EPB's new voice: Kenya native Hodgen Mainda brings unique political skills to job

Hodgen Mainda
Hodgen Mainda

Hodgen Mainda joined EPB in January as government relations and community development director just as the city-owned utility prepares to potentially play a key role in Tennessee's legislative debate in Nashville about how to expand high-speed internet service into rural communities that lack broadband connections.

EPB, which developed the first citywide, gigabit-per-second internet service in the Western hemisphere, is eager to bring its lightning-fast broadband to Bradley County and other neighboring rural areas that still lack any broadband service. But state law now limits municipal utilities such as EPB from expanding outside their power service territory.

Mainda, who came to Tennessee two decades ago from his native Kenya to study politics and play rugby in college, will likely need both his political training and competitive skills to convince lawmakers to remove such territorial limits against the wishes of major cable TV, telephone and other companies.

EPB's newest executive appears ready for the expected political battle. Mainda, whose father was a former financial advisor to Kenya's president, left his Nairobi, Kenya, in 1997 to play rugby at Middle Tennessee State University and studied political science. He has worked in government relations and business development jobs in Nashville, Knoxville and Chattanooga for a law firm, a physicians practice and, most recently, for Noon Development and River Branch Strategies in Chattanooga.
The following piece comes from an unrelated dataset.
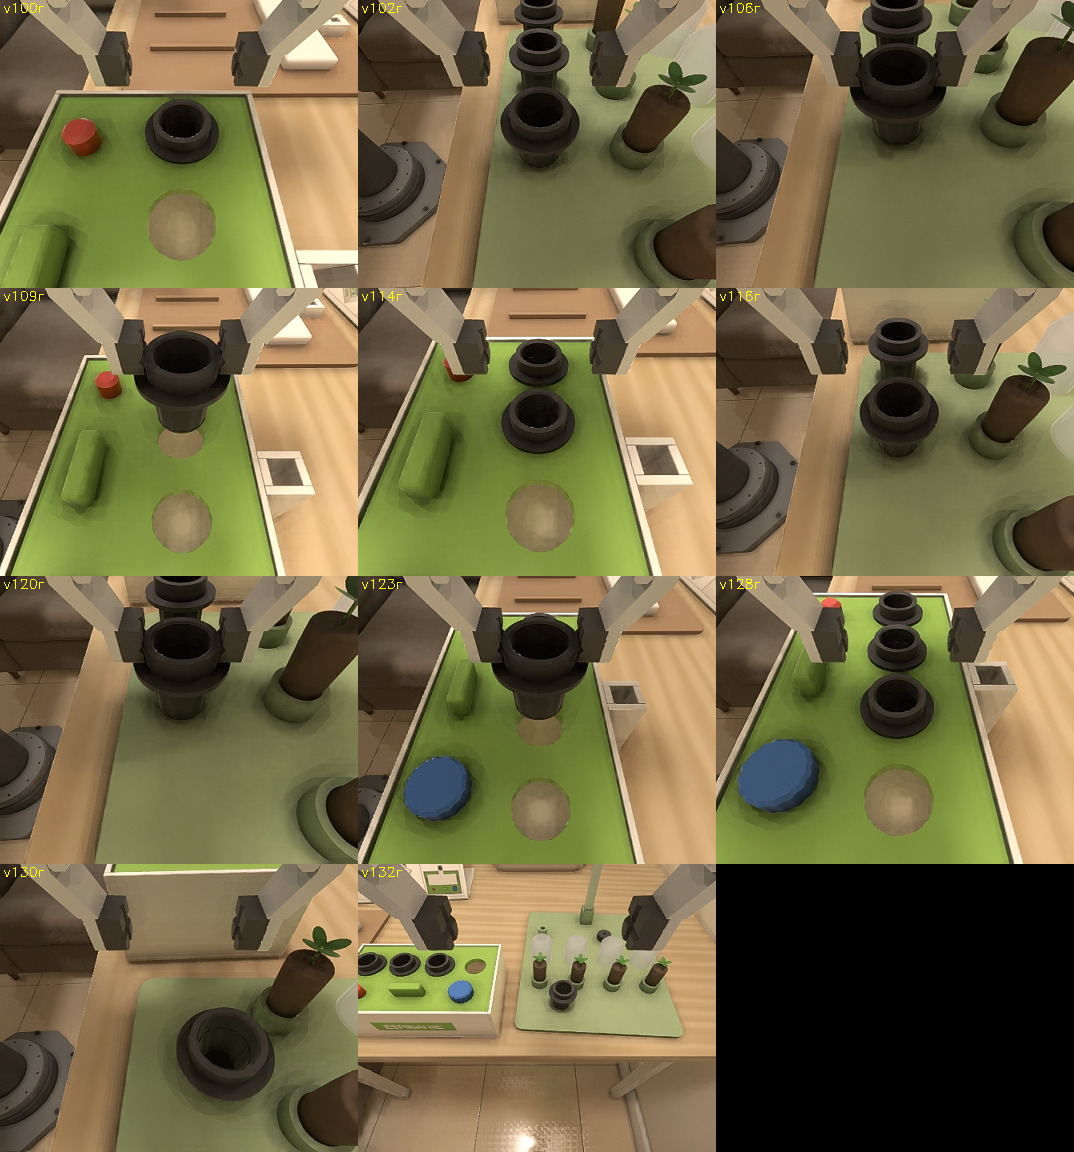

After moving to Chattanooga in 2008, Mainda met his future wife and decided to put down his roots and have a family in Tennessee rather than return to Kenya.

"I fell in love with this city and when Volkswagen announced it was coming here, that opened up a lot of opportunities and excitement and I decided to stay," Mainda says.

Mainda's wife now works at VW, and Mainda spent the past three and a half years working with developer John Foy on new projects in Mainda's adopted hometown. Mainda also met and previously worked with former Tennessee Deputy Gov. Claude Ramsey at a government relations consulting firm before joining EPB this year.

Mainda has quickly become a leader in Chattanooga, serving on the boards of the Chattanooga Area Chamber of Commerce, WTCI, Memorial Hospital Foundation and The United Way of Greater Chattanooga. Gov. Bill Haslam also appointed Mainda to the board that oversees the Tennessee Education Lottery.

"EPB has a great impact in our community and the expansion of broadband like what EPB has started, I believe, is critical for the future economic growth, education and health care of our state," Mainda says. "It's a tremendous opportunity to be a part of an organization and issue that makes such a difference to so many people."